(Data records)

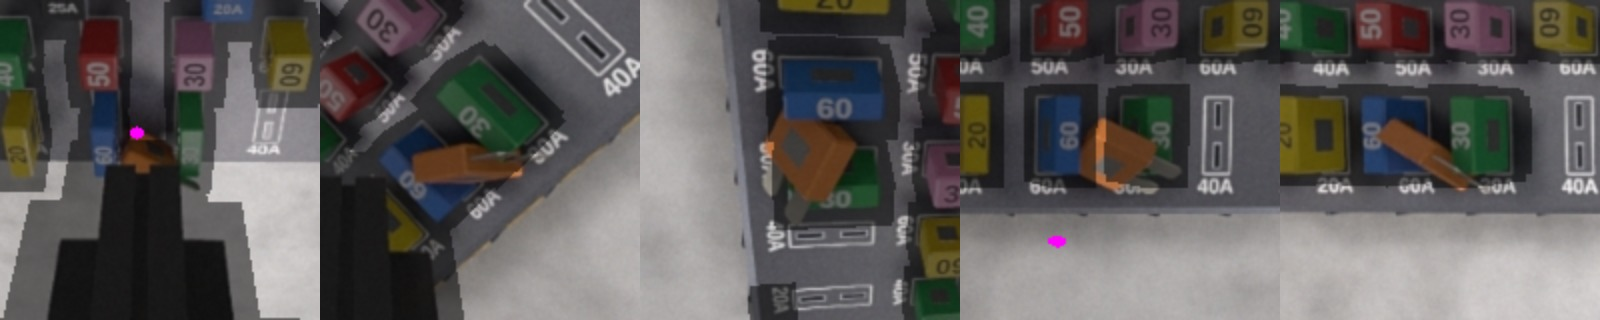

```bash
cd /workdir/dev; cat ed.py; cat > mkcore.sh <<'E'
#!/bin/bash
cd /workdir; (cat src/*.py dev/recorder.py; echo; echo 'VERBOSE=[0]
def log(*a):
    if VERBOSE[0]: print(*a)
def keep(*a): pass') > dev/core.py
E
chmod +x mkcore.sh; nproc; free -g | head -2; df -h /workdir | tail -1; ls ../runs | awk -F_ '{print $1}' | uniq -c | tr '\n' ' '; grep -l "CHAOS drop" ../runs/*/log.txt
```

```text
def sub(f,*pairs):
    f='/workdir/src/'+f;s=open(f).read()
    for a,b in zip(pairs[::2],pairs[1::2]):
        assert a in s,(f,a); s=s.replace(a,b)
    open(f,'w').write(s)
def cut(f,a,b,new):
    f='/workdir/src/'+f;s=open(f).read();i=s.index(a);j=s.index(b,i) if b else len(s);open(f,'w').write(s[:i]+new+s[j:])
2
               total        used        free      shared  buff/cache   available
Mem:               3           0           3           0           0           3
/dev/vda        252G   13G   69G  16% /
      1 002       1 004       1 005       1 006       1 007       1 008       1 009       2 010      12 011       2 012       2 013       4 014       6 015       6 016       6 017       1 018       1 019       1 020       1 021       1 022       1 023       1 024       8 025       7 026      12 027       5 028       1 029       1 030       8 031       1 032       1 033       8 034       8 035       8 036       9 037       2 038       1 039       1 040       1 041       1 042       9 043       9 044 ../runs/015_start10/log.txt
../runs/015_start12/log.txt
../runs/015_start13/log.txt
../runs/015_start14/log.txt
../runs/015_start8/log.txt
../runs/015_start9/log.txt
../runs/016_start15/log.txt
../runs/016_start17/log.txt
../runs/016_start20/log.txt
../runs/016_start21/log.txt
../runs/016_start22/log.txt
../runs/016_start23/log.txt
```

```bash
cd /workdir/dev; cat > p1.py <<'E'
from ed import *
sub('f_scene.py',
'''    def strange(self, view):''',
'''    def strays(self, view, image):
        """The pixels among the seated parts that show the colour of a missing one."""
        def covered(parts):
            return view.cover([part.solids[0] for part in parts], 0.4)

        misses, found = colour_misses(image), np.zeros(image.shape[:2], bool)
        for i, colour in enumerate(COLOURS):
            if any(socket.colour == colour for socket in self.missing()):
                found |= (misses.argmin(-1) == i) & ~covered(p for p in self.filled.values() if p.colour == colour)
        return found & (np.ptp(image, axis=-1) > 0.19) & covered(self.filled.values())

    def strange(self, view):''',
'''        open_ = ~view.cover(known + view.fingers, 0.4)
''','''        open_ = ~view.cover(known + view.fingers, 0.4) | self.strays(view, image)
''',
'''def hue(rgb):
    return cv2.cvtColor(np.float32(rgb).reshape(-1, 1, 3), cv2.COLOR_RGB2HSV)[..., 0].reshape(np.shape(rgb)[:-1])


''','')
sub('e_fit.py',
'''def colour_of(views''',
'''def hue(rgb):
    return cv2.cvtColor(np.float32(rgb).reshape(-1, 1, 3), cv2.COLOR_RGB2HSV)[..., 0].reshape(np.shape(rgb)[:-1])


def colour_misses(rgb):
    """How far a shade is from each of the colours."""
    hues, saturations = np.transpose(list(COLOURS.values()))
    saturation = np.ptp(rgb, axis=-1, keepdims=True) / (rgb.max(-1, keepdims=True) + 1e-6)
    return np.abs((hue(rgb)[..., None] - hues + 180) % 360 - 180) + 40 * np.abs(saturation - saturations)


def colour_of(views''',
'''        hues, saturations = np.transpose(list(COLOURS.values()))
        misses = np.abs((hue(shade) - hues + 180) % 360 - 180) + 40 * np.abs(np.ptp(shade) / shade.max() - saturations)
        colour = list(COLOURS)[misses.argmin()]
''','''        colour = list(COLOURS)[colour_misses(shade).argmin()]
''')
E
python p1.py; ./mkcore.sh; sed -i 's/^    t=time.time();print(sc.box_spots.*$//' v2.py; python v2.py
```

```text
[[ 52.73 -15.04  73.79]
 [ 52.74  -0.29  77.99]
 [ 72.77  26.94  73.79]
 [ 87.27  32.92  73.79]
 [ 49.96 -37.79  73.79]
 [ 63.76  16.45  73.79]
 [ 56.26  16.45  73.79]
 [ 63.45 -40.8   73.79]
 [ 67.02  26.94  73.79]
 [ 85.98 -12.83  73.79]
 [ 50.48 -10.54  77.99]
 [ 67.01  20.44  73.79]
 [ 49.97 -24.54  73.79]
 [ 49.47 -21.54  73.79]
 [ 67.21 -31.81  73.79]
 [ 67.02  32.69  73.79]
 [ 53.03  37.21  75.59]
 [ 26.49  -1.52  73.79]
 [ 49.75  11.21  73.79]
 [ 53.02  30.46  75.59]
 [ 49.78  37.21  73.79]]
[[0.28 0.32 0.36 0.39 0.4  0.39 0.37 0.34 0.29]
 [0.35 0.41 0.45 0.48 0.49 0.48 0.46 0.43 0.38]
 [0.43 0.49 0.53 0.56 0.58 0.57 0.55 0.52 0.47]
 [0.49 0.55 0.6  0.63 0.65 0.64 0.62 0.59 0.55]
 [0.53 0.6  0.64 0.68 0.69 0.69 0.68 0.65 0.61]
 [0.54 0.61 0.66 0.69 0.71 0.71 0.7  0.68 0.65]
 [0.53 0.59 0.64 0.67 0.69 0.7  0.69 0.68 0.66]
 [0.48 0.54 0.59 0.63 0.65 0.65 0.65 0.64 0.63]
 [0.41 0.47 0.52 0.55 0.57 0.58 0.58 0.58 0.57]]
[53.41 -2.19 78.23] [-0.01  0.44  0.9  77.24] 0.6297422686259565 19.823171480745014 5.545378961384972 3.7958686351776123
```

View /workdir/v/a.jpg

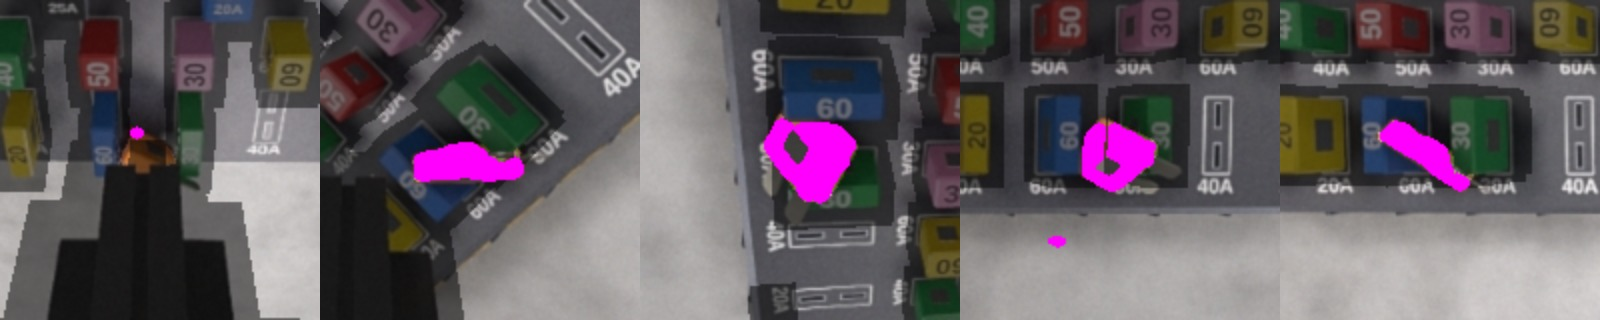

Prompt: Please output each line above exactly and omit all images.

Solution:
```bash
cd /workdir/dev; cat ed.py; cat > mkcore.sh <<'E'
#!/bin/bash
cd /workdir; (cat src/*.py dev/recorder.py; echo; echo 'VERBOSE=[0]
def log(*a):
    if VERBOSE[0]: print(*a)
def keep(*a): pass') > dev/core.py
E
chmod +x mkcore.sh; nproc; free -g | head -2; df -h /workdir | tail -1; ls ../runs | awk -F_ '{print $1}' | uniq -c | tr '\n' ' '; grep -l "CHAOS drop" ../runs/*/log.txt
```

```text
def sub(f,*pairs):
    f='/workdir/src/'+f;s=open(f).read()
    for a,b in zip(pairs[::2],pairs[1::2]):
        assert a in s,(f,a); s=s.replace(a,b)
    open(f,'w').write(s)
def cut(f,a,b,new):
    f='/workdir/src/'+f;s=open(f).read();i=s.index(a);j=s.index(b,i) if b else len(s);open(f,'w').write(s[:i]+new+s[j:])
2
               total        used        free      shared  buff/cache   available
Mem:               3           0           3           0           0           3
/dev/vda        252G   13G   69G  16% /
      1 002       1 004       1 005       1 006       1 007       1 008       1 009       2 010      12 011       2 012       2 013       4 014       6 015       6 016       6 017       1 018       1 019       1 020       1 021       1 022       1 023       1 024       8 025       7 026      12 027       5 028       1 029       1 030       8 031       1 032       1 033       8 034       8 035       8 036       9 037       2 038       1 039       1 040       1 041       1 042       9 043       9 044 ../runs/015_start10/log.txt
../runs/015_start12/log.txt
../runs/015_start13/log.txt
../runs/015_start14/log.txt
../runs/015_start8/log.txt
../runs/015_start9/log.txt
../runs/016_start15/log.txt
../runs/016_start17/log.txt
../runs/016_start20/log.txt
../runs/016_start21/log.txt
../runs/016_start22/log.txt
../runs/016_start23/log.txt
```

```bash
cd /workdir/dev; cat > p1.py <<'E'
from ed import *
sub('f_scene.py',
'''    def strange(self, view):''',
'''    def strays(self, view, image):
        """The pixels among the seated parts that show the colour of a missing one."""
        def covered(parts):
            return view.cover([part.solids[0] for part in parts], 0.4)

        misses, found = colour_misses(image), np.zeros(image.shape[:2], bool)
        for i, colour in enumerate(COLOURS):
            if any(socket.colour == colour for socket in self.missing()):
                found |= (misses.argmin(-1) == i) & ~covered(p for p in self.filled.values() if p.colour == colour)
        return found & (np.ptp(image, axis=-1) > 0.19) & covered(self.filled.values())

    def strange(self, view):''',
'''        open_ = ~view.cover(known + view.fingers, 0.4)
''','''        open_ = ~view.cover(known + view.fingers, 0.4) | self.strays(view, image)
''',
'''def hue(rgb):
    return cv2.cvtColor(np.float32(rgb).reshape(-1, 1, 3), cv2.COLOR_RGB2HSV)[..., 0].reshape(np.shape(rgb)[:-1])


''','')
sub('e_fit.py',
'''def colour_of(views''',
'''def hue(rgb):
    return cv2.cvtColor(np.float32(rgb).reshape(-1, 1, 3), cv2.COLOR_RGB2HSV)[..., 0].reshape(np.shape(rgb)[:-1])


def colour_misses(rgb):
    """How far a shade is from each of the colours."""
    hues, saturations = np.transpose(list(COLOURS.values()))
    saturation = np.ptp(rgb, axis=-1, keepdims=True) / (rgb.max(-1, keepdims=True) + 1e-6)
    return np.abs((hue(rgb)[..., None] - hues + 180) % 360 - 180) + 40 * np.abs(saturation - saturations)


def colour_of(views''',
'''        hues, saturations = np.transpose(list(COLOURS.values()))
        misses = np.abs((hue(shade) - hues + 180) % 360 - 180) + 40 * np.abs(np.ptp(shade) / shade.max() - saturations)
        colour = list(COLOURS)[misses.argmin()]
''','''        colour = list(COLOURS)[colour_misses(shade).argmin()]
''')
E
python p1.py; ./mkcore.sh; sed -i 's/^    t=time.time();print(sc.box_spots.*$//' v2.py; python v2.py
```

```text
[[ 52.73 -15.04  73.79]
 [ 52.74  -0.29  77.99]
 [ 72.77  26.94  73.79]
 [ 87.27  32.92  73.79]
 [ 49.96 -37.79  73.79]
 [ 63.76  16.45  73.79]
 [ 56.26  16.45  73.79]
 [ 63.45 -40.8   73.79]
 [ 67.02  26.94  73.79]
 [ 85.98 -12.83  73.79]
 [ 50.48 -10.54  77.99]
 [ 67.01  20.44  73.79]
 [ 49.97 -24.54  73.79]
 [ 49.47 -21.54  73.79]
 [ 67.21 -31.81  73.79]
 [ 67.02  32.69  73.79]
 [ 53.03  37.21  75.59]
 [ 26.49  -1.52  73.79]
 [ 49.75  11.21  73.79]
 [ 53.02  30.46  75.59]
 [ 49.78  37.21  73.79]]
[[0.28 0.32 0.36 0.39 0.4  0.39 0.37 0.34 0.29]
 [0.35 0.41 0.45 0.48 0.49 0.48 0.46 0.43 0.38]
 [0.43 0.49 0.53 0.56 0.58 0.57 0.55 0.52 0.47]
 [0.49 0.55 0.6  0.63 0.65 0.64 0.62 0.59 0.55]
 [0.53 0.6  0.64 0.68 0.69 0.69 0.68 0.65 0.61]
 [0.54 0.61 0.66 0.69 0.71 0.71 0.7  0.68 0.65]
 [0.53 0.59 0.64 0.67 0.69 0.7  0.69 0.68 0.66]
 [0.48 0.54 0.59 0.63 0.65 0.65 0.65 0.64 0.63]
 [0.41 0.47 0.52 0.55 0.57 0.58 0.58 0.58 0.57]]
[53.41 -2.19 78.23] [-0.01  0.44  0.9  77.24] 0.6297422686259565 19.823171480745014 5.545378961384972 3.7958686351776123
```

View /workdir/v/a.jpg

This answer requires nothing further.